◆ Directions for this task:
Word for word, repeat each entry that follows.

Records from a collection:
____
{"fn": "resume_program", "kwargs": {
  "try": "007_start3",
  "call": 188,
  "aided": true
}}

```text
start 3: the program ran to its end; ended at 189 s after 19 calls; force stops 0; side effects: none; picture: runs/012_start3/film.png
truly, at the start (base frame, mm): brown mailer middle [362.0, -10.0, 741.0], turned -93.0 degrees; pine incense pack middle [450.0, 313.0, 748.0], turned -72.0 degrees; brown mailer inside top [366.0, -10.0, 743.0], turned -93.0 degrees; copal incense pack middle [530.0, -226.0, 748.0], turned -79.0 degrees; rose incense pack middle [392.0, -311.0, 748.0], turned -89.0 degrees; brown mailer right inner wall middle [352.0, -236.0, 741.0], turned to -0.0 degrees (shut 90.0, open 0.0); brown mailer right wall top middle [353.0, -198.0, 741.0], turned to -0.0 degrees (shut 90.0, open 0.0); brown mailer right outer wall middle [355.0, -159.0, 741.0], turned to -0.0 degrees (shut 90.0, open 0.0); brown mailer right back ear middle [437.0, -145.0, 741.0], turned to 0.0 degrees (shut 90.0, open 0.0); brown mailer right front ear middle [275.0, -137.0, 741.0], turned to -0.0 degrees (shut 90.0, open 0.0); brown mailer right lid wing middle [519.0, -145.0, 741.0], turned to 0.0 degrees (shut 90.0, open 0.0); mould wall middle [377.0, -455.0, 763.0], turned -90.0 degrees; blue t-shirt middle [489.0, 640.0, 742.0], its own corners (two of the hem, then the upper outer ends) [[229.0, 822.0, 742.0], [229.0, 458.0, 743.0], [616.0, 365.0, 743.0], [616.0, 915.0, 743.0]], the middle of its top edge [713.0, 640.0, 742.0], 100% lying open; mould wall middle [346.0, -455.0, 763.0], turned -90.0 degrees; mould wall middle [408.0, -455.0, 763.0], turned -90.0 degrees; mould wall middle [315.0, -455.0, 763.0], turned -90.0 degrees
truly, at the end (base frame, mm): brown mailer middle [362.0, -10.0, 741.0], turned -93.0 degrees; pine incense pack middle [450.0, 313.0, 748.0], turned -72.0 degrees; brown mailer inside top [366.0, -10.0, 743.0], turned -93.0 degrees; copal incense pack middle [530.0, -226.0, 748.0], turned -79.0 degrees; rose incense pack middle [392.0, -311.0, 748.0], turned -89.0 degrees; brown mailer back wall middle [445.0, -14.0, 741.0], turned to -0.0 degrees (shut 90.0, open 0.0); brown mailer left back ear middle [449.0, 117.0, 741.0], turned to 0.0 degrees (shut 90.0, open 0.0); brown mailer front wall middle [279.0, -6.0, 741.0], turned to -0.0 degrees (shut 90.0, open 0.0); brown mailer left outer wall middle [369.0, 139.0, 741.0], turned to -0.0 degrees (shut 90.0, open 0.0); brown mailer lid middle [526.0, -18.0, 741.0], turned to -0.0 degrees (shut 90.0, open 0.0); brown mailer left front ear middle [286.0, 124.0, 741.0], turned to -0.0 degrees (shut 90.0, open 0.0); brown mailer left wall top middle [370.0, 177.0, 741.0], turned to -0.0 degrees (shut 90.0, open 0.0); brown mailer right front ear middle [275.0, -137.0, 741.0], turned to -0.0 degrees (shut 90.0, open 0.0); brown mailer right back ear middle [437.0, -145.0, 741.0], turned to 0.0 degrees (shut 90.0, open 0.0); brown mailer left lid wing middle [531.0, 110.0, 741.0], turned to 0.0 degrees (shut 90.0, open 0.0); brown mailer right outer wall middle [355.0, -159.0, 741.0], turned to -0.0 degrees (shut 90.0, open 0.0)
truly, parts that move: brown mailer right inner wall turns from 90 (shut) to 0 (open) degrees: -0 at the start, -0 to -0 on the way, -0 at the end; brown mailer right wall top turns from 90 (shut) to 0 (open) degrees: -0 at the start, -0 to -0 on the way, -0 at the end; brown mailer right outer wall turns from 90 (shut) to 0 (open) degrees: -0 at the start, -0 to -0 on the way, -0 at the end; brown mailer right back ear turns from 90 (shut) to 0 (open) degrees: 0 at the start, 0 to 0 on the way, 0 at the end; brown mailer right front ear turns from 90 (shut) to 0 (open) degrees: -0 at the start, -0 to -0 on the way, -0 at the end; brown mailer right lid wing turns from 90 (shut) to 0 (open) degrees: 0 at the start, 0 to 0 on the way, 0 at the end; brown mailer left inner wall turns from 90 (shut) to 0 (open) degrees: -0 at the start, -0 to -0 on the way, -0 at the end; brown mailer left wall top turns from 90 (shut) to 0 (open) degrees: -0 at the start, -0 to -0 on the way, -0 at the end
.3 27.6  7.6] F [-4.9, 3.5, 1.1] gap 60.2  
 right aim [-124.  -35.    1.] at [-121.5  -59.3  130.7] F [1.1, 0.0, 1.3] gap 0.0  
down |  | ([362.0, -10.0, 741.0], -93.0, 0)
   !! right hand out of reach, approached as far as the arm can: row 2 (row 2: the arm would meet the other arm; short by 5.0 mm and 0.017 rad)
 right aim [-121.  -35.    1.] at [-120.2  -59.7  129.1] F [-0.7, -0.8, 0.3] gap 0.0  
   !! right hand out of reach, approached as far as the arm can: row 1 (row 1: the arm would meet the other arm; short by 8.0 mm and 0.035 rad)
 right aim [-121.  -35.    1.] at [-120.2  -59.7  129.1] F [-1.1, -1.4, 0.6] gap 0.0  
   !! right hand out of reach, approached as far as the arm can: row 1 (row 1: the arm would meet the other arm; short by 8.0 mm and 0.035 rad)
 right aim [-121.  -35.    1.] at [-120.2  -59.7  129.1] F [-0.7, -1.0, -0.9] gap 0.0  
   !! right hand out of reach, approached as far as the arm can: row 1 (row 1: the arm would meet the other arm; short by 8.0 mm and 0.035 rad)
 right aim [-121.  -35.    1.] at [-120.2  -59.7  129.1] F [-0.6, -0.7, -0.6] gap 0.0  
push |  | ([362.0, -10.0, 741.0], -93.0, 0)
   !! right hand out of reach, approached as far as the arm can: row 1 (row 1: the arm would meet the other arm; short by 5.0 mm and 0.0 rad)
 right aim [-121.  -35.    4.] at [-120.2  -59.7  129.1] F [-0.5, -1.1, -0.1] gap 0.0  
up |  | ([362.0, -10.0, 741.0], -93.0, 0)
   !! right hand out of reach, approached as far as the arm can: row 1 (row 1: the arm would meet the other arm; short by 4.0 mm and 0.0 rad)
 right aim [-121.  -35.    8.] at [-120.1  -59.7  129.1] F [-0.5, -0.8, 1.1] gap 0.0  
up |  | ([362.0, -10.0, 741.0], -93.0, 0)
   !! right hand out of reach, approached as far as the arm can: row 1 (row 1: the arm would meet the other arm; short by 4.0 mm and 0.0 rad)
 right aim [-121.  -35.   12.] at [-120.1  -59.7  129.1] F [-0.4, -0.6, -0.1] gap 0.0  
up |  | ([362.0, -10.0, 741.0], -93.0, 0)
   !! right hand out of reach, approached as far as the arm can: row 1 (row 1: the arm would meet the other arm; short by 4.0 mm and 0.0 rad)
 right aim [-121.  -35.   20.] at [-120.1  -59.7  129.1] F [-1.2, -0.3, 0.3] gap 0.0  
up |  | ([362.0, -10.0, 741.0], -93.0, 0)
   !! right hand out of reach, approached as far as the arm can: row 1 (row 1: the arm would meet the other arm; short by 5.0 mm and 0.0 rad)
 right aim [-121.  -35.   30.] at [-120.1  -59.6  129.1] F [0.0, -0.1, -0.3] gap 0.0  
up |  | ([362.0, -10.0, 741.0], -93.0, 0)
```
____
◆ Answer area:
{"fn": "resume_program", "kwargs": {
  "try": "007_start3",
  "call": 188,
  "aided": true
}}

```text
start 3: the program ran to its end; ended at 189 s after 19 calls; force stops 0; side effects: none; picture: runs/012_start3/film.png
truly, at the start (base frame, mm): brown mailer middle [362.0, -10.0, 741.0], turned -93.0 degrees; pine incense pack middle [450.0, 313.0, 748.0], turned -72.0 degrees; brown mailer inside top [366.0, -10.0, 743.0], turned -93.0 degrees; copal incense pack middle [530.0, -226.0, 748.0], turned -79.0 degrees; rose incense pack middle [392.0, -311.0, 748.0], turned -89.0 degrees; brown mailer right inner wall middle [352.0, -236.0, 741.0], turned to -0.0 degrees (shut 90.0, open 0.0); brown mailer right wall top middle [353.0, -198.0, 741.0], turned to -0.0 degrees (shut 90.0, open 0.0); brown mailer right outer wall middle [355.0, -159.0, 741.0], turned to -0.0 degrees (shut 90.0, open 0.0); brown mailer right back ear middle [437.0, -145.0, 741.0], turned to 0.0 degrees (shut 90.0, open 0.0); brown mailer right front ear middle [275.0, -137.0, 741.0], turned to -0.0 degrees (shut 90.0, open 0.0); brown mailer right lid wing middle [519.0, -145.0, 741.0], turned to 0.0 degrees (shut 90.0, open 0.0); mould wall middle [377.0, -455.0, 763.0], turned -90.0 degrees; blue t-shirt middle [489.0, 640.0, 742.0], its own corners (two of the hem, then the upper outer ends) [[229.0, 822.0, 742.0], [229.0, 458.0, 743.0], [616.0, 365.0, 743.0], [616.0, 915.0, 743.0]], the middle of its top edge [713.0, 640.0, 742.0], 100% lying open; mould wall middle [346.0, -455.0, 763.0], turned -90.0 degrees; mould wall middle [408.0, -455.0, 763.0], turned -90.0 degrees; mould wall middle [315.0, -455.0, 763.0], turned -90.0 degrees
truly, at the end (base frame, mm): brown mailer middle [362.0, -10.0, 741.0], turned -93.0 degrees; pine incense pack middle [450.0, 313.0, 748.0], turned -72.0 degrees; brown mailer inside top [366.0, -10.0, 743.0], turned -93.0 degrees; copal incense pack middle [530.0, -226.0, 748.0], turned -79.0 degrees; rose incense pack middle [392.0, -311.0, 748.0], turned -89.0 degrees; brown mailer back wall middle [445.0, -14.0, 741.0], turned to -0.0 degrees (shut 90.0, open 0.0); brown mailer left back ear middle [449.0, 117.0, 741.0], turned to 0.0 degrees (shut 90.0, open 0.0); brown mailer front wall middle [279.0, -6.0, 741.0], turned to -0.0 degrees (shut 90.0, open 0.0); brown mailer left outer wall middle [369.0, 139.0, 741.0], turned to -0.0 degrees (shut 90.0, open 0.0); brown mailer lid middle [526.0, -18.0, 741.0], turned to -0.0 degrees (shut 90.0, open 0.0); brown mailer left front ear middle [286.0, 124.0, 741.0], turned to -0.0 degrees (shut 90.0, open 0.0); brown mailer left wall top middle [370.0, 177.0, 741.0], turned to -0.0 degrees (shut 90.0, open 0.0); brown mailer right front ear middle [275.0, -137.0, 741.0], turned to -0.0 degrees (shut 90.0, open 0.0); brown mailer right back ear middle [437.0, -145.0, 741.0], turned to 0.0 degrees (shut 90.0, open 0.0); brown mailer left lid wing middle [531.0, 110.0, 741.0], turned to 0.0 degrees (shut 90.0, open 0.0); brown mailer right outer wall middle [355.0, -159.0, 741.0], turned to -0.0 degrees (shut 90.0, open 0.0)
truly, parts that move: brown mailer right inner wall turns from 90 (shut) to 0 (open) degrees: -0 at the start, -0 to -0 on the way, -0 at the end; brown mailer right wall top turns from 90 (shut) to 0 (open) degrees: -0 at the start, -0 to -0 on the way, -0 at the end; brown mailer right outer wall turns from 90 (shut) to 0 (open) degrees: -0 at the start, -0 to -0 on the way, -0 at the end; brown mailer right back ear turns from 90 (shut) to 0 (open) degrees: 0 at the start, 0 to 0 on the way, 0 at the end; brown mailer right front ear turns from 90 (shut) to 0 (open) degrees: -0 at the start, -0 to -0 on the way, -0 at the end; brown mailer right lid wing turns from 90 (shut) to 0 (open) degrees: 0 at the start, 0 to 0 on the way, 0 at the end; brown mailer left inner wall turns from 90 (shut) to 0 (open) degrees: -0 at the start, -0 to -0 on the way, -0 at the end; brown mailer left wall top turns from 90 (shut) to 0 (open) degrees: -0 at the start, -0 to -0 on the way, -0 at the end
.3 27.6  7.6] F [-4.9, 3.5, 1.1] gap 60.2  
 right aim [-124.  -35.    1.] at [-121.5  -59.3  130.7] F [1.1, 0.0, 1.3] gap 0.0  
down |  | ([362.0, -10.0, 741.0], -93.0, 0)
   !! right hand out of reach, approached as far as the arm can: row 2 (row 2: the arm would meet the other arm; short by 5.0 mm and 0.017 rad)
 right aim [-121.  -35.    1.] at [-120.2  -59.7  129.1] F [-0.7, -0.8, 0.3] gap 0.0  
   !! right hand out of reach, approached as far as the arm can: row 1 (row 1: the arm would meet the other arm; short by 8.0 mm and 0.035 rad)
 right aim [-121.  -35.    1.] at [-120.2  -59.7  129.1] F [-1.1, -1.4, 0.6] gap 0.0  
   !! right hand out of reach, approached as far as the arm can: row 1 (row 1: the arm would meet the other arm; short by 8.0 mm and 0.035 rad)
 right aim [-121.  -35.    1.] at [-120.2  -59.7  129.1] F [-0.7, -1.0, -0.9] gap 0.0  
   !! right hand out of reach, approached as far as the arm can: row 1 (row 1: the arm would meet the other arm; short by 8.0 mm and 0.035 rad)
 right aim [-121.  -35.    1.] at [-120.2  -59.7  129.1] F [-0.6, -0.7, -0.6] gap 0.0  
push |  | ([362.0, -10.0, 741.0], -93.0, 0)
   !! right hand out of reach, approached as far as the arm can: row 1 (row 1: the arm would meet the other arm; short by 5.0 mm and 0.0 rad)
 right aim [-121.  -35.    4.] at [-120.2  -59.7  129.1] F [-0.5, -1.1, -0.1] gap 0.0  
up |  | ([362.0, -10.0, 741.0], -93.0, 0)
   !! right hand out of reach, approached as far as the arm can: row 1 (row 1: the arm would meet the other arm; short by 4.0 mm and 0.0 rad)
 right aim [-121.  -35.    8.] at [-120.1  -59.7  129.1] F [-0.5, -0.8, 1.1] gap 0.0  
up |  | ([362.0, -10.0, 741.0], -93.0, 0)
   !! right hand out of reach, approached as far as the arm can: row 1 (row 1: the arm would meet the other arm; short by 4.0 mm and 0.0 rad)
 right aim [-121.  -35.   12.] at [-120.1  -59.7  129.1] F [-0.4, -0.6, -0.1] gap 0.0  
up |  | ([362.0, -10.0, 741.0], -93.0, 0)
   !! right hand out of reach, approached as far as the arm can: row 1 (row 1: the arm would meet the other arm; short by 4.0 mm and 0.0 rad)
 right aim [-121.  -35.   20.] at [-120.1  -59.7  129.1] F [-1.2, -0.3, 0.3] gap 0.0  
up |  | ([362.0, -10.0, 741.0], -93.0, 0)
   !! right hand out of reach, approached as far as the arm can: row 1 (row 1: the arm would meet the other arm; short by 5.0 mm and 0.0 rad)
 right aim [-121.  -35.   30.] at [-120.1  -59.6  129.1] F [0.0, -0.1, -0.3] gap 0.0  
up |  | ([362.0, -10.0, 741.0], -93.0, 0)
```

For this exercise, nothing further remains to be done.